The SapTrap system described here provides an efficient and simple method for the assembly of MosSCI targeting vectors. This approach is similar to the Gateway assembly system (ThermoFisher Scientific) in that once donor cassette plasmids are cloned, they can be assembled in any modular combination. The Gateway system has been widely used to generate MosSCI transgenes and is attractive because there are large collections of promoter, ORF, and 3′UTR donor plasmids available (Brasch et al. 2004; Dupuy et al. 2004; Mangone et al. 2010; Zeiser et al. 2011). However, the Gateway system has disadvantages, including i) ∼25 bp att recombination sites present between each cassette after assembly, ii) the cost of proprietary enzyme mixes, and iii) the difficulty in assembling more than four cassettes together. In contrast, the SapTrap system i) uses three-base pair junctions, two of which are designed to encode the translation start and STOP codons, ii) is relatively inexpensive, and iii) can efficiently assemble at least 5 cassettes. In principle, the number of cassettes could be increased if desired. The most significant consideration in generating new donor cassette plasmids for SapTrap assembly is that internal SapI sites cannot be present within the donor cassette sequence. Gibson cloning also allows the “scar-free” cloning of transgene vectors, but the specific cloning strategies must be designed for each unique vector. While we have focused on generating transgenes expressed in the hermaphrodite germline, the MosSCI targeting vector pXF87, the gene tag donor cassettes and cloning approach described here should be readily adaptable to expressing transgenes in other tissues.

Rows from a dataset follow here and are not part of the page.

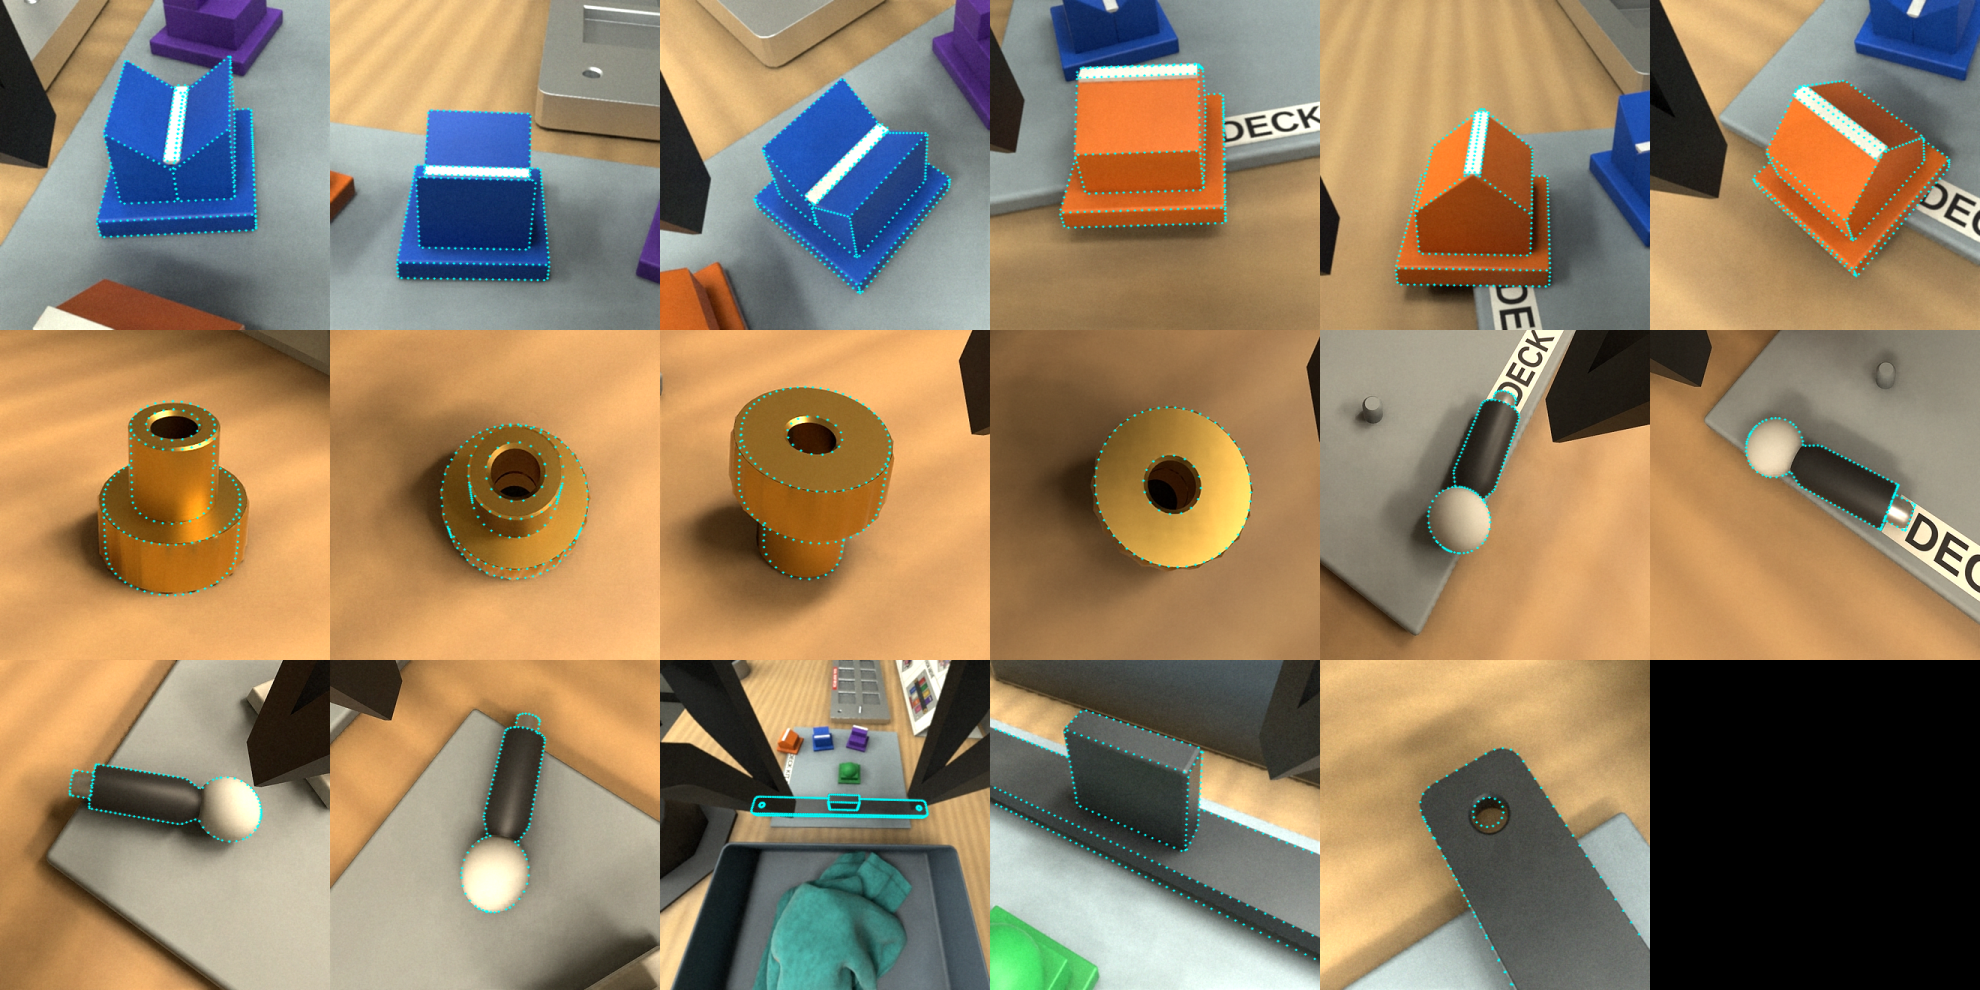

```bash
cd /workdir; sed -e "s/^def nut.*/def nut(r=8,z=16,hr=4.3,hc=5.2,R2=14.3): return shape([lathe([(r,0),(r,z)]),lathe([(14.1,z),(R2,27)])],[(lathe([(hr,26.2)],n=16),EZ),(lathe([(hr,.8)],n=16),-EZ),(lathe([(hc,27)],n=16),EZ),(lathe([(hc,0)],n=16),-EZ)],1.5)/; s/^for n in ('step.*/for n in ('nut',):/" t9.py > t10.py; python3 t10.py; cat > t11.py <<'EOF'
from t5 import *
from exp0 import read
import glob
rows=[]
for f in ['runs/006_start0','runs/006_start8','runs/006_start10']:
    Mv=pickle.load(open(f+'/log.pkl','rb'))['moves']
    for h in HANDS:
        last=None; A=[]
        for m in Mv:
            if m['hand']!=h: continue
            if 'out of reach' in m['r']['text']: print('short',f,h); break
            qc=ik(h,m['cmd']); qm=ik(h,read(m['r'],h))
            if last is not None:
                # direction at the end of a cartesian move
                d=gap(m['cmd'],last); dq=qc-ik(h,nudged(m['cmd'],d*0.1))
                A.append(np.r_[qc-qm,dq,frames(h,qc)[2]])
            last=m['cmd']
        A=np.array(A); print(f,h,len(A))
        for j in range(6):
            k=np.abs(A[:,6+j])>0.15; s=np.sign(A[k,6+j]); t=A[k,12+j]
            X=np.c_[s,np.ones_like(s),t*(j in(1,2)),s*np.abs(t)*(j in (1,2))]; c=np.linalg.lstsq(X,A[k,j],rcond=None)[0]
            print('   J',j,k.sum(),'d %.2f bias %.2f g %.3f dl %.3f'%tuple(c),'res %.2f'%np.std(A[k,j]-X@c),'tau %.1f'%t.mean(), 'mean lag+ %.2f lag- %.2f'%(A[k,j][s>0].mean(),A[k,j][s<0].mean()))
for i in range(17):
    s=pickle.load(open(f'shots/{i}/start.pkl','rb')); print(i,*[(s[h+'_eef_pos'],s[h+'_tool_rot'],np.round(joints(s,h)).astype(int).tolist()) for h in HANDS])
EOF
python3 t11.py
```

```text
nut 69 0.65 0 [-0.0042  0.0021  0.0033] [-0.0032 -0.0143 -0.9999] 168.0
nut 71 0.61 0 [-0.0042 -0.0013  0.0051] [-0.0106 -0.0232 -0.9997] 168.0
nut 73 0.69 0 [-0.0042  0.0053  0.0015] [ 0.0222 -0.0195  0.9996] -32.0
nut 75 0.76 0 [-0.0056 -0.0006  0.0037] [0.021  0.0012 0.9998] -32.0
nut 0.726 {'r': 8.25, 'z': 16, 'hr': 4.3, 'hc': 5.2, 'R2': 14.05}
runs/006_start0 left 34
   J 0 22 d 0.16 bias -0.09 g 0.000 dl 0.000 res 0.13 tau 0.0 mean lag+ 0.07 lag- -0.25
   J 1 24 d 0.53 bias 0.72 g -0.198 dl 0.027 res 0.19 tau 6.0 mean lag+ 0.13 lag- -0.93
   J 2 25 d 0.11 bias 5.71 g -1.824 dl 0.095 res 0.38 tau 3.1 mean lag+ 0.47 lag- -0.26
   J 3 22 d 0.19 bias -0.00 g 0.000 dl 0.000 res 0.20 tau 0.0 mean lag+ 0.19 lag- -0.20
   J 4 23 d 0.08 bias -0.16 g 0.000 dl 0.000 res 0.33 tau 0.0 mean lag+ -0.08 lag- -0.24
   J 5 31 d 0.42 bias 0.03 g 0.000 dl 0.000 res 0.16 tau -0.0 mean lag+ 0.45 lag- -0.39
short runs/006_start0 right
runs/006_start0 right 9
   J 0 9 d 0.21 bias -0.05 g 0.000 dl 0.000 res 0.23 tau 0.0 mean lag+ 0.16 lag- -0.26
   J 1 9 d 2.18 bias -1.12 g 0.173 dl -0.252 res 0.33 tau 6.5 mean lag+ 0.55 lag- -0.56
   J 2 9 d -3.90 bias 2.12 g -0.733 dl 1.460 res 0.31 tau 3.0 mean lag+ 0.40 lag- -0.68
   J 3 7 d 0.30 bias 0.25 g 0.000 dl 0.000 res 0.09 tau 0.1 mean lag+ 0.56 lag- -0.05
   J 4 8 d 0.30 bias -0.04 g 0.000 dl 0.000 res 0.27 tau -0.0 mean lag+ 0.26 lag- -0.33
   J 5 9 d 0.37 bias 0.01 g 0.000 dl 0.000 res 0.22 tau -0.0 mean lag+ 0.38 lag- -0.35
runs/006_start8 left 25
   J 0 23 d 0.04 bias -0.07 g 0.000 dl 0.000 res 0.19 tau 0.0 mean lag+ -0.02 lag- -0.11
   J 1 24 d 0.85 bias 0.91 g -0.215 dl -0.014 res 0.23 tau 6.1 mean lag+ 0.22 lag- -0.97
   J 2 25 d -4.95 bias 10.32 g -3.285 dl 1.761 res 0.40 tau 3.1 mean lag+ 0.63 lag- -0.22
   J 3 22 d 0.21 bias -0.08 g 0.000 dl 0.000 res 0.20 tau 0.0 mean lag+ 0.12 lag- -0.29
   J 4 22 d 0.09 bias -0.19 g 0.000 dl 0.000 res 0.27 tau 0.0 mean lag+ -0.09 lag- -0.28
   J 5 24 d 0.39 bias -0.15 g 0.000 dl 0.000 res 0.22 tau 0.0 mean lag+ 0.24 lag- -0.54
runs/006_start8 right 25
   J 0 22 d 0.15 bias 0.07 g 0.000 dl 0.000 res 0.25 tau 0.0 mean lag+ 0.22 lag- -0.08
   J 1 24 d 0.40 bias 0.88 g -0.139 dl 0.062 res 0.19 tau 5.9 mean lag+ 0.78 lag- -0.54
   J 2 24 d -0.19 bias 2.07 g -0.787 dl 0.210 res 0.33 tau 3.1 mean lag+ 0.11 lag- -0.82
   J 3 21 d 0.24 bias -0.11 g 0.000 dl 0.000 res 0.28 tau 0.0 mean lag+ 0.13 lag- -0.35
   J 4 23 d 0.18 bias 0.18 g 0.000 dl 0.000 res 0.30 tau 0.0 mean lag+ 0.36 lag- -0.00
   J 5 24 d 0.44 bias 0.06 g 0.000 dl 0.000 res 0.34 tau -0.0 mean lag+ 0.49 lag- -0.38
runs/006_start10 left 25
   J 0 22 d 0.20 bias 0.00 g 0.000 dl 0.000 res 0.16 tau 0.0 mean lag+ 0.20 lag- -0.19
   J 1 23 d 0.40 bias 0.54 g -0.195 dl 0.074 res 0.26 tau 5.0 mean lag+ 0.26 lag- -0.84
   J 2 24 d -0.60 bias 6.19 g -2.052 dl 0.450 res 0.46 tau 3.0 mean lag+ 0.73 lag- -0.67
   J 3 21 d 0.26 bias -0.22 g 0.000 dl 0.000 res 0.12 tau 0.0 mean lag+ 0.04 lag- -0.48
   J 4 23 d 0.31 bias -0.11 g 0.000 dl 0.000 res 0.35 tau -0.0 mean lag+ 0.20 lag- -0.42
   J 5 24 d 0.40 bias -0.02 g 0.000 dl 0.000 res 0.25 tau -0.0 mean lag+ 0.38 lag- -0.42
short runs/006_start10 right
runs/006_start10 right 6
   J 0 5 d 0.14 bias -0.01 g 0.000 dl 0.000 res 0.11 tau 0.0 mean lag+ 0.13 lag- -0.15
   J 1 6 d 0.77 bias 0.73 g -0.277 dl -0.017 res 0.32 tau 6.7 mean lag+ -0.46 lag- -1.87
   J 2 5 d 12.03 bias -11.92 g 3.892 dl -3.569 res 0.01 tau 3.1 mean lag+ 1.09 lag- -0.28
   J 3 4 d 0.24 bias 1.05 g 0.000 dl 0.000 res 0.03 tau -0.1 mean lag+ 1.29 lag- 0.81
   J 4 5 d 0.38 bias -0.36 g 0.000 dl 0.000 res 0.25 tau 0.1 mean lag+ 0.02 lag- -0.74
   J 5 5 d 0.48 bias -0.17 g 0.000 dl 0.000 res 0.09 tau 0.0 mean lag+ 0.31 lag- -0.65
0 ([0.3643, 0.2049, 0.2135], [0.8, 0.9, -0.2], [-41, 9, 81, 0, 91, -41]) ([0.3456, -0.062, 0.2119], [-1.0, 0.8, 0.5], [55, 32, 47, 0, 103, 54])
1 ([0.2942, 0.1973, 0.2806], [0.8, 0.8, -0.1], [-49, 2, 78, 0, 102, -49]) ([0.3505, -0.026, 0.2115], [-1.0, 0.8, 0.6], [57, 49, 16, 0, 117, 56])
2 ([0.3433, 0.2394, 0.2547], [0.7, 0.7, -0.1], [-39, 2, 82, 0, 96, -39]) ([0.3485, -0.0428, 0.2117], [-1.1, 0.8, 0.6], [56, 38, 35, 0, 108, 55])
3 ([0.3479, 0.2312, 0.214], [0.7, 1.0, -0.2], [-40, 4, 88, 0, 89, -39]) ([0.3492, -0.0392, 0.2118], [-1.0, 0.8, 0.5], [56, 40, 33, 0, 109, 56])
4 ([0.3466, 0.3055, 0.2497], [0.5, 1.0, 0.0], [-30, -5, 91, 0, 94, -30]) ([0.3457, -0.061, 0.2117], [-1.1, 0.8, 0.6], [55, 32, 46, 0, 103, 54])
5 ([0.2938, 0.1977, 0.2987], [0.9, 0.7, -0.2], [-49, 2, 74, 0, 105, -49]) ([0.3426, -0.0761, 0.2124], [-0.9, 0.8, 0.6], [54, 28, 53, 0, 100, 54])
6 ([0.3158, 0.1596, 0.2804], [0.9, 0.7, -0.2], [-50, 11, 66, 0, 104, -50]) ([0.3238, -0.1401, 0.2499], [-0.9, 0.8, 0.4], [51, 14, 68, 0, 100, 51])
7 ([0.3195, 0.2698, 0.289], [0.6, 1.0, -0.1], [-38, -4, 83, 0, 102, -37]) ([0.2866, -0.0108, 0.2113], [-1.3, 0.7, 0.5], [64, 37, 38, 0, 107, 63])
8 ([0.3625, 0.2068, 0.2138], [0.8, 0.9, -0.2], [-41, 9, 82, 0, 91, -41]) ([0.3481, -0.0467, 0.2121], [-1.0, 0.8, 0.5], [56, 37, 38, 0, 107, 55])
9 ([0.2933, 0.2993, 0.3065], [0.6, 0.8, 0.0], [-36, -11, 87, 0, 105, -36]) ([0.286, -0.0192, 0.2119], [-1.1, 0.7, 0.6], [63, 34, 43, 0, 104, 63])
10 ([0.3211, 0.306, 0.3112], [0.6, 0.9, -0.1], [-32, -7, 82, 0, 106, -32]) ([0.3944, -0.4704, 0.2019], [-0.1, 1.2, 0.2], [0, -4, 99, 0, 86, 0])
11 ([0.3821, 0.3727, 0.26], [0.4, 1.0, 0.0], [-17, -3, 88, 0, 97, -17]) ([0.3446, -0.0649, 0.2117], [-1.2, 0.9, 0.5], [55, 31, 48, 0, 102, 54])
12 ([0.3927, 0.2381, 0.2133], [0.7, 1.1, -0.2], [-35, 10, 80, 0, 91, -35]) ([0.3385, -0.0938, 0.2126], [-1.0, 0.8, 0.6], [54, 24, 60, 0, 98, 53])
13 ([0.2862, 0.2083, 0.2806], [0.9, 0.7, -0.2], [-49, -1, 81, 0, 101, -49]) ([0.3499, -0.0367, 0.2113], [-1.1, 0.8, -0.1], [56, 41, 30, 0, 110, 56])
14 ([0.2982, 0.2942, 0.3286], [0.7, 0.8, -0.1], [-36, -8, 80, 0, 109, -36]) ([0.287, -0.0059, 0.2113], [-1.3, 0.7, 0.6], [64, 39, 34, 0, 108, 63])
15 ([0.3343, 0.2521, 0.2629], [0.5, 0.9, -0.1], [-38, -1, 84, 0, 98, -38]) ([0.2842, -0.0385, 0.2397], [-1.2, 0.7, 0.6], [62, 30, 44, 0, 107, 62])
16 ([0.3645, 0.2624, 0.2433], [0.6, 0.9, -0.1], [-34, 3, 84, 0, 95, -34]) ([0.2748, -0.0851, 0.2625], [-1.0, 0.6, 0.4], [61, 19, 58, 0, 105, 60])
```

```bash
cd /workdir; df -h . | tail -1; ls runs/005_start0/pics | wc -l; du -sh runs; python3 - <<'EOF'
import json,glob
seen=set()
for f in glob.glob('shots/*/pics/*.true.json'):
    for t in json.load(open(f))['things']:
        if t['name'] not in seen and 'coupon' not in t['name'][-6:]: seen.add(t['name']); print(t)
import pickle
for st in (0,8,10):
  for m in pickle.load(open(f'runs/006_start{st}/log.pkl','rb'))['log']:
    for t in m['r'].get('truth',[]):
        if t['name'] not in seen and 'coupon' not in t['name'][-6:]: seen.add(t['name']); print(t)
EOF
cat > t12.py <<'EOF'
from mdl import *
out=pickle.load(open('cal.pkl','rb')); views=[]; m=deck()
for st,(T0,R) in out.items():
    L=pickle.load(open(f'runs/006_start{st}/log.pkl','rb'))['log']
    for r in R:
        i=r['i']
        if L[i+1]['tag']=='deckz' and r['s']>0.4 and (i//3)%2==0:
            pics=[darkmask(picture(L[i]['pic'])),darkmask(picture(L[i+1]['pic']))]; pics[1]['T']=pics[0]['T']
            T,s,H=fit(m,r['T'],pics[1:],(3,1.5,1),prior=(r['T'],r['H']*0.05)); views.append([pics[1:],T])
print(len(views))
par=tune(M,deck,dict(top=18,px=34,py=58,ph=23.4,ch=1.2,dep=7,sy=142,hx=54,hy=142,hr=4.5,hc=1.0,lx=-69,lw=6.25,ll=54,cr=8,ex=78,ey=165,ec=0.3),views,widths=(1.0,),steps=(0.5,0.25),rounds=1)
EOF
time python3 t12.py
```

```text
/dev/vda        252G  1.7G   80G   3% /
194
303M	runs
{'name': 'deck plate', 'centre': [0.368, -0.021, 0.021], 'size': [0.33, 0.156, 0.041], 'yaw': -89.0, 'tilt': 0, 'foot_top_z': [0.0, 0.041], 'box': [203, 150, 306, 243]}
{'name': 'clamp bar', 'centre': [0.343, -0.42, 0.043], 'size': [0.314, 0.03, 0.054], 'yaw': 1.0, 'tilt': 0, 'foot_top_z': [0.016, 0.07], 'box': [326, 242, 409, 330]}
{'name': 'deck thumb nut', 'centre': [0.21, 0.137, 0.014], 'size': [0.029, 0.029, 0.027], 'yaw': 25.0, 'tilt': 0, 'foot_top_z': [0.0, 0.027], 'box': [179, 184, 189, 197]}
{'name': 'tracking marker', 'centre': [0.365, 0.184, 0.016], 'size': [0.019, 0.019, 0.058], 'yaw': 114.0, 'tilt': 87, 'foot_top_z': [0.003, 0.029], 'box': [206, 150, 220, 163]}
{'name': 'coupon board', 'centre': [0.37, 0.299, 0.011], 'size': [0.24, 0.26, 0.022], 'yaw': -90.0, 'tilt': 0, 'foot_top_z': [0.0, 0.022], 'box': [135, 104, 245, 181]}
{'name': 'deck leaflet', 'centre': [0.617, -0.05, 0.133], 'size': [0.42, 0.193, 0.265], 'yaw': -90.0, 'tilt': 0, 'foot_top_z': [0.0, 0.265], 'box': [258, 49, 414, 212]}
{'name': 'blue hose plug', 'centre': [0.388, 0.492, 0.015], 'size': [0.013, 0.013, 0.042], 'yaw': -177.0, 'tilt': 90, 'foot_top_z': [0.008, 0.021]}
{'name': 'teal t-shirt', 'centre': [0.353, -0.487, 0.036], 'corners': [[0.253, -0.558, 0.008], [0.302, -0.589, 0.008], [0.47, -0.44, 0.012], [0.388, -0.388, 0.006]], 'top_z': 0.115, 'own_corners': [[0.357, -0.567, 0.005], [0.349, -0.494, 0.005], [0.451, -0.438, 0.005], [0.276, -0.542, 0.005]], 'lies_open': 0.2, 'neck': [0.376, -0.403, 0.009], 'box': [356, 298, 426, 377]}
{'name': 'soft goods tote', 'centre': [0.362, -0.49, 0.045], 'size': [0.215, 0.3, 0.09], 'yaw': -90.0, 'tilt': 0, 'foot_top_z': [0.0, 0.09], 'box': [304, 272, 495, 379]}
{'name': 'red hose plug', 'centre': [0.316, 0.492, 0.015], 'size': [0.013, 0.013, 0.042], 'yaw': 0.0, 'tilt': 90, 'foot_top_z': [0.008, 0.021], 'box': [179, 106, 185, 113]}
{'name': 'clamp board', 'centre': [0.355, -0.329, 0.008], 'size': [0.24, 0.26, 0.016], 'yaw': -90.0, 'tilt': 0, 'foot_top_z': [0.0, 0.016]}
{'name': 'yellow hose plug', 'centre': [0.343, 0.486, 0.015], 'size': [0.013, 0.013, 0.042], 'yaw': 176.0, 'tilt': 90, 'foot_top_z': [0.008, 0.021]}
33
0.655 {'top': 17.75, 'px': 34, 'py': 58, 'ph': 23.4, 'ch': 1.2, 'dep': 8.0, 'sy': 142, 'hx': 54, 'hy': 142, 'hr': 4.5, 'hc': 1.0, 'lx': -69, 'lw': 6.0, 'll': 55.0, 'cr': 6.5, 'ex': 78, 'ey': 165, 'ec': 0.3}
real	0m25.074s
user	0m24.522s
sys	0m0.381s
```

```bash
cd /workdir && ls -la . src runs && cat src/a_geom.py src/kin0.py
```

The advantages of tagging and fluorescently labeling proteins with the HaloTag include increased brightness and photostability (especially compared to red fluorescent proteins) and excellent optical pairing with green fluorescent proteins for 2-color imaging. Additionally, HaloTag labeling offers the flexibility to label a single strain with either JF₅₄₉ HaloTag ligand or JF₆₄₆ HaloTag ligand (Grimm et al. 2015). The disadvantages of HaloTag labeling include the need to introduce the fluorescent ligand (for example, using small scale liquid culture) and the cost of the ligand. Additionally, care should be taken to optimize labeling procedures for each protein to maximize labeling efficiency and minimize background from free ligand. In practice, we find that HaloTag labeling is particularly useful when photobleaching of conventional fluorescent proteins is limiting and/or when imaging in far red is advantageous.